Researchers from the Karolinska Institute looked at an alternative: drones equipped with defibrillators that could aid a person in cardiac arrest if applied quickly. Automated external defibrillators are made to give spoken instruction so anyone can use them and are available in public spots.

Scientists tested whether drones with defibrillators can get to the scene more quickly than an ambulance. For the study, a drone was based at a fire station in Norrtälje, near Stockholm, and then was dispatched to locations within 10 kilometers where real cardiac arrest episodes had taken place in the past eight years.

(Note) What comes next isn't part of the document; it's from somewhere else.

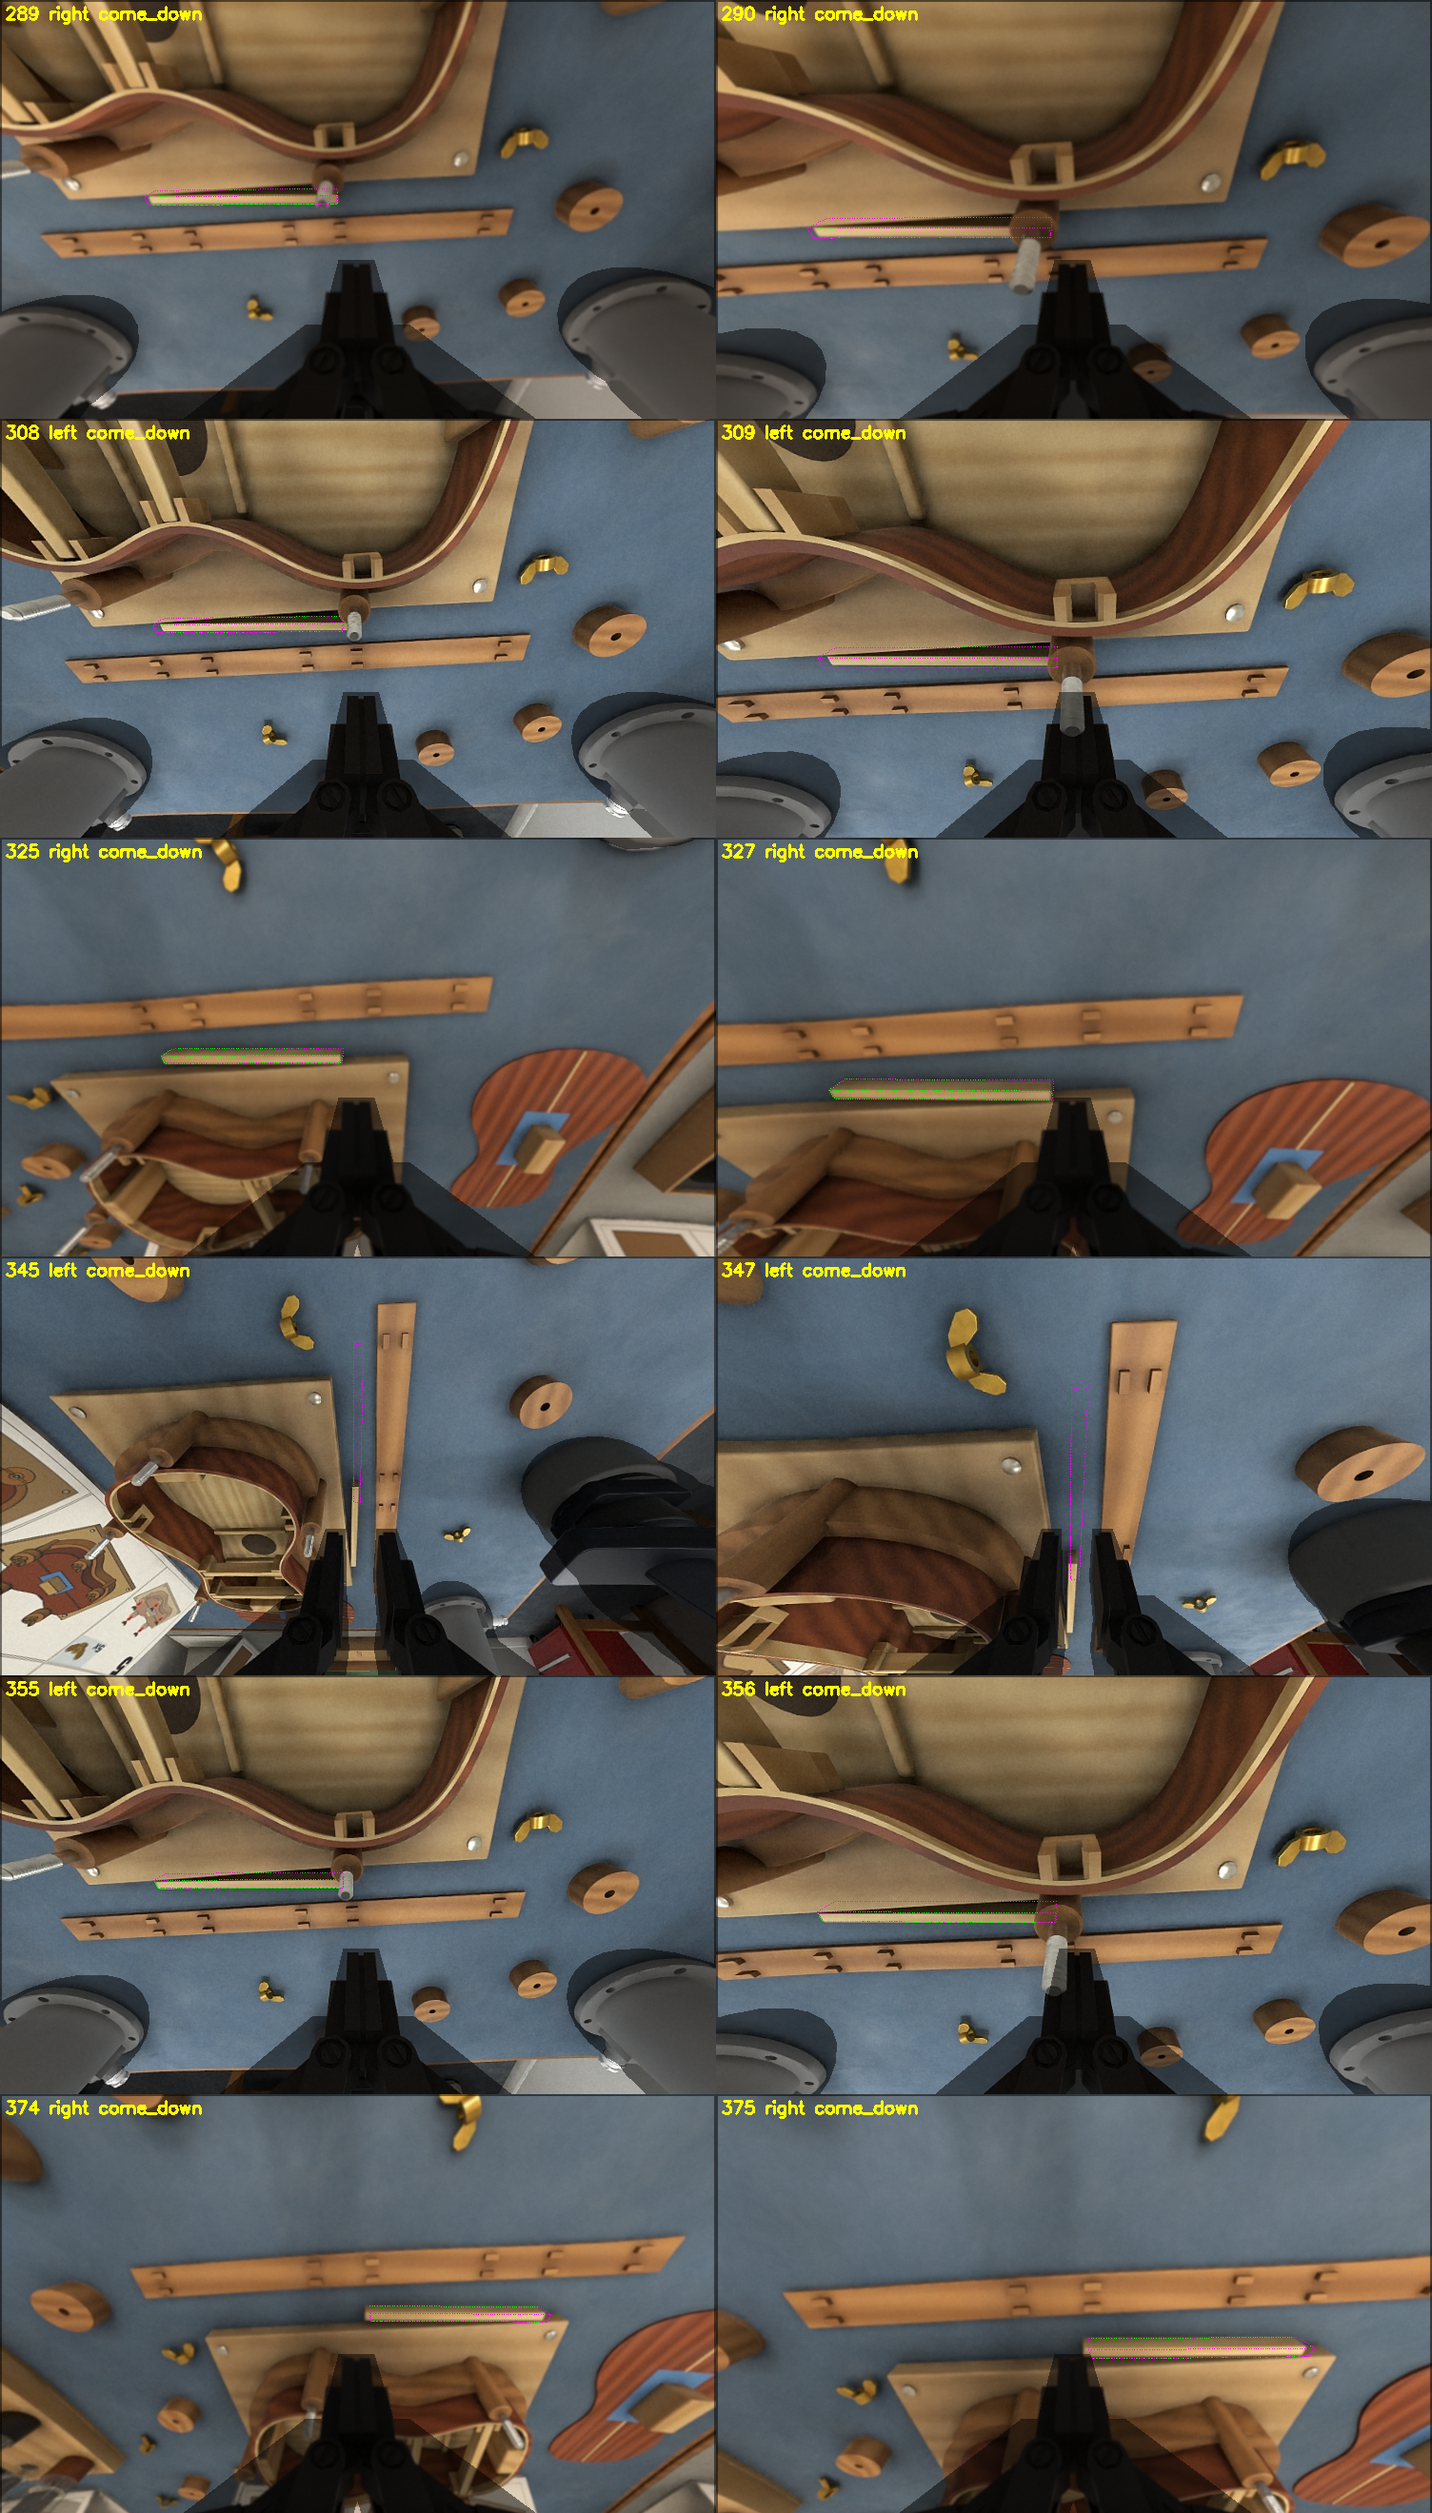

The drone’s average arrival time in 18 flights to an emergency location was 5 minutes, 21 seconds, compared to real emergencies in which an ambulance took 22 minutes.

“If we can decrease the time in cardiac arrest from collapse to defibrillation by a few minutes, hundreds of lives would be saved each year,” Jacob Hollenberg told New Scientist.

The team’s study was published Tuesday in the Journal of the American Medical Association. Researchers currently are working with emergency services to dispatch the drone for real emergencies. The same team is also testing drones to search for individuals who are drowning.

“I’m convinced that the possibility of using drones in medical emergencies is enormous,” he said.

Drones Saving Humans

Drone use for those in cardiac arrest isn’t the only way the technology can help humans. A DJI report released in March said drones saved the lives of at least 38 people between March 2016 and February 2017. Overall, 59 lives have been saved by drones. Of those lives, 20 were saved by civilians helping a rescue team, DJI reported.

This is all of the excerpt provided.